Friday, April 29, 2011

Library tales

The Little Professor has a post up about the University of Denver, which decided that a modern library could do without those messy paper things with pages. You know the things I mean: they have no digital content at all and are thus entirely useless. Best to put them in an off-site storage facility where they won't be in the way of students who want to hang out with their laptops. Here's someone who speaks for a lot of us:
Faculty members who have objected say that, while database research is important to modern-day academics, Denver researchers will invariably lose out on serendipitous discovery that comes with perusing a library’s stacks. “I know it’s kind of a touchy-feely argument, and I wish I had documented my own experience to prove it,” Headrick said. “But it’s very, very common in a lot of the social sciences. I’ll leave with five other books that I find while looking.
It's funny. We believe in digital serendipity: we find things when we're searching online that we never thought we'd find, and we boast about it. That's what Twitter is for, apparently. So why are we so apologetic about the "touchy-feely" nature of paper serendipity, which is at least as important to those in humanities fields?

And is anyone else getting tired of the argument that those of us who find it useful to look at books on shelves just don't get the digital age? I get it. I really do. Being able to search for and access texts online is a wonderful thing. But to sing the old song again, paper is a technology, too, and sometimes it's the most efficient one. I can scan through a book, read a few pages, check the index, and know whether to take it out or not in a minute or so.
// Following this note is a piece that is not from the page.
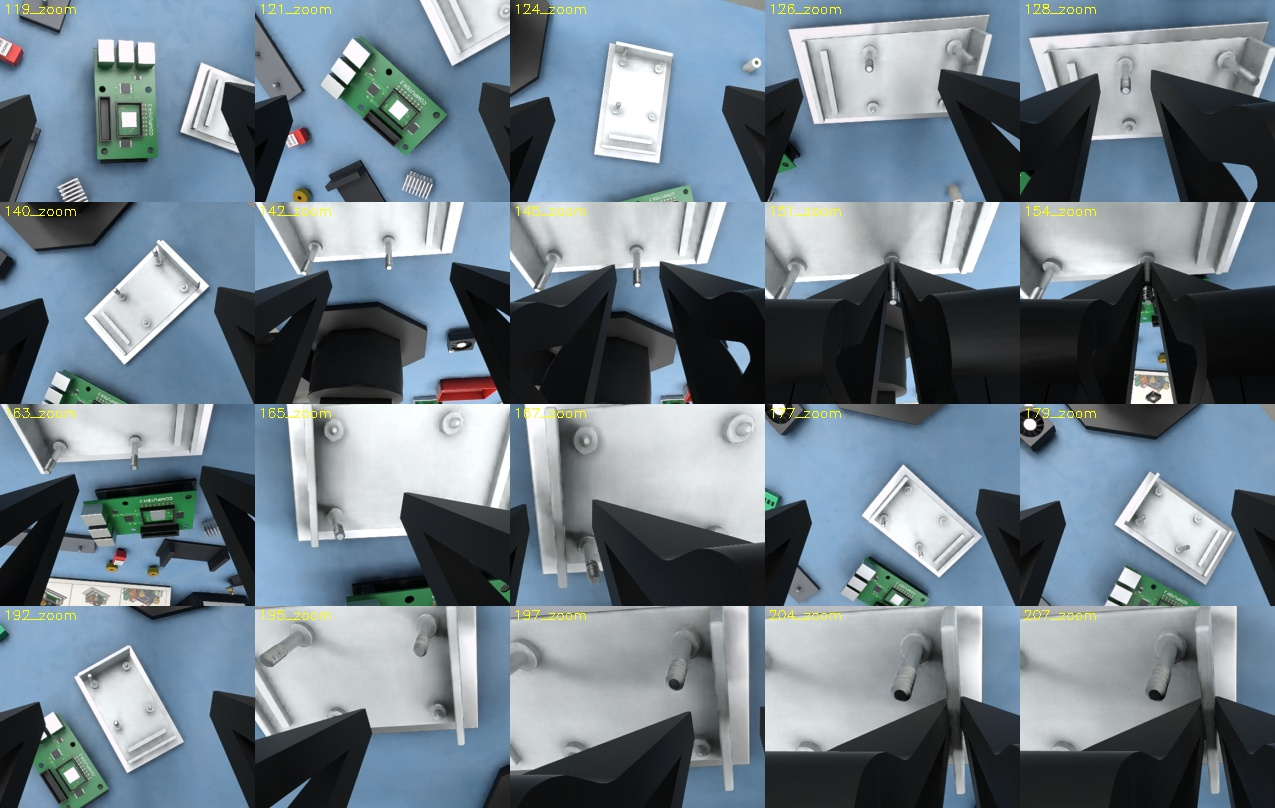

I was thinking of this the other day when I went to our campus library, which was filled with students studying. (The presence of books doesn't seem to have hurt their ability to do this, by the way.) As I was checking out, the librarian helpfully pointed out that books could be delivered to departments if faculty ordered them. I appreciate that service and will probably take advantage of it at some point, especially if I'm pressed for time. There's a tradeoff, though, and its name is serendipity.

Monday, April 25, 2011

Spring madness

I have a question: how many of you have noticed that at the end of the spring semester, universities (or departments) get a little squirrelly?

Maybe some issue comes along that wouldn't rattle anyone in the fall, but in the spring everyone starts sending furious emails about it.

Or maybe a department meeting gets very tense all of a sudden over a seemingly minor issue.

Or everyone gets in an uproar about some announced policy that's been around for ages but now is seen as the decline of civilization and the end of Truly Serving the Purposes of a Liberal Education.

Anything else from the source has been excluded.